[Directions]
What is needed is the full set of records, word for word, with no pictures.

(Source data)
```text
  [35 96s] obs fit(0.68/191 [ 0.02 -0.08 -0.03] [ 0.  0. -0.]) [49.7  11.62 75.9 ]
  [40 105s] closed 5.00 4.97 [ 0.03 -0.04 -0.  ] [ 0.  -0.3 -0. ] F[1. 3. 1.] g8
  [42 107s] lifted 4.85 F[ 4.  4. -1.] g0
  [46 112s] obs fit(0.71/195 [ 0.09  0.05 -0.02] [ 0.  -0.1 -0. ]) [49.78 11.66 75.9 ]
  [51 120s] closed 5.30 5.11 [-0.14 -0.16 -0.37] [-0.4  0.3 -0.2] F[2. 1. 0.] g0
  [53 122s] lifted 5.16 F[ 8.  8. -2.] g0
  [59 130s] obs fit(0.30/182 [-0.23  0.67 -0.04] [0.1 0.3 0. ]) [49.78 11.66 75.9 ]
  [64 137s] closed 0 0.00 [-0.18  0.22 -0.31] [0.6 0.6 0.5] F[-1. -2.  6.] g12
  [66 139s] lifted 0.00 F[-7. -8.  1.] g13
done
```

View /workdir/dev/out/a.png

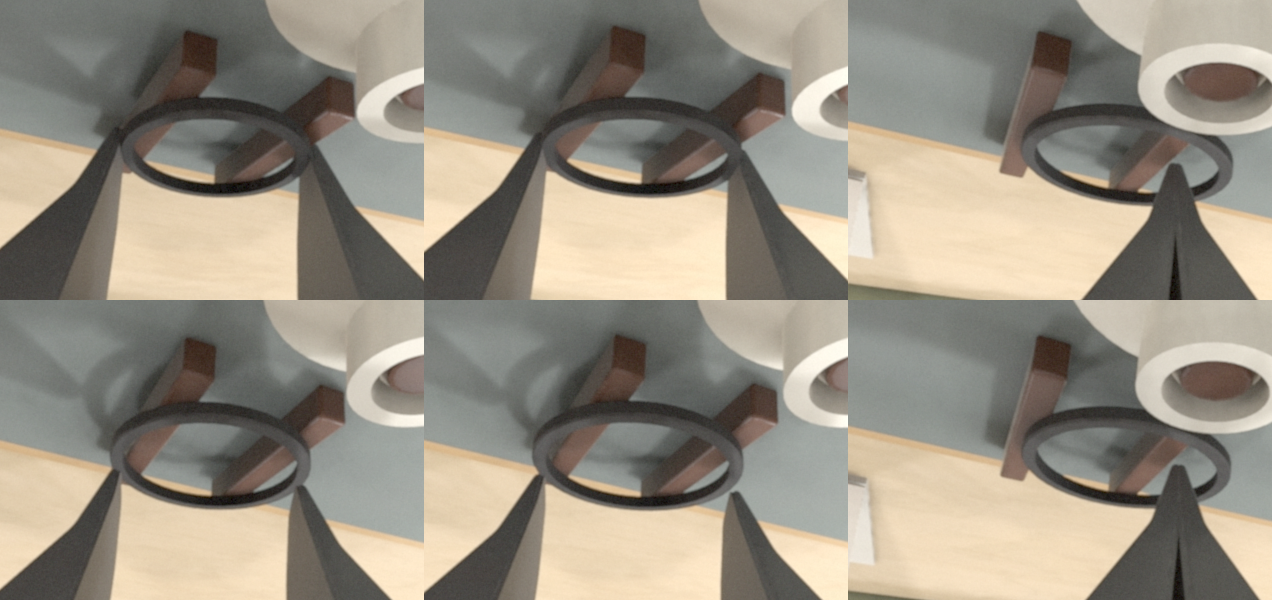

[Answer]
```text
  [35 96s] obs fit(0.68/191 [ 0.02 -0.08 -0.03] [ 0.  0. -0.]) [49.7  11.62 75.9 ]
  [40 105s] closed 5.00 4.97 [ 0.03 -0.04 -0.  ] [ 0.  -0.3 -0. ] F[1. 3. 1.] g8
  [42 107s] lifted 4.85 F[ 4.  4. -1.] g0
  [46 112s] obs fit(0.71/195 [ 0.09  0.05 -0.02] [ 0.  -0.1 -0. ]) [49.78 11.66 75.9 ]
  [51 120s] closed 5.30 5.11 [-0.14 -0.16 -0.37] [-0.4  0.3 -0.2] F[2. 1. 0.] g0
  [53 122s] lifted 5.16 F[ 8.  8. -2.] g0
  [59 130s] obs fit(0.30/182 [-0.23  0.67 -0.04] [0.1 0.3 0. ]) [49.78 11.66 75.9 ]
  [64 137s] closed 0 0.00 [-0.18  0.22 -0.31] [0.6 0.6 0.5] F[-1. -2.  6.] g12
  [66 139s] lifted 0.00 F[-7. -8.  1.] g13
done
```

View /workdir/dev/out/a.png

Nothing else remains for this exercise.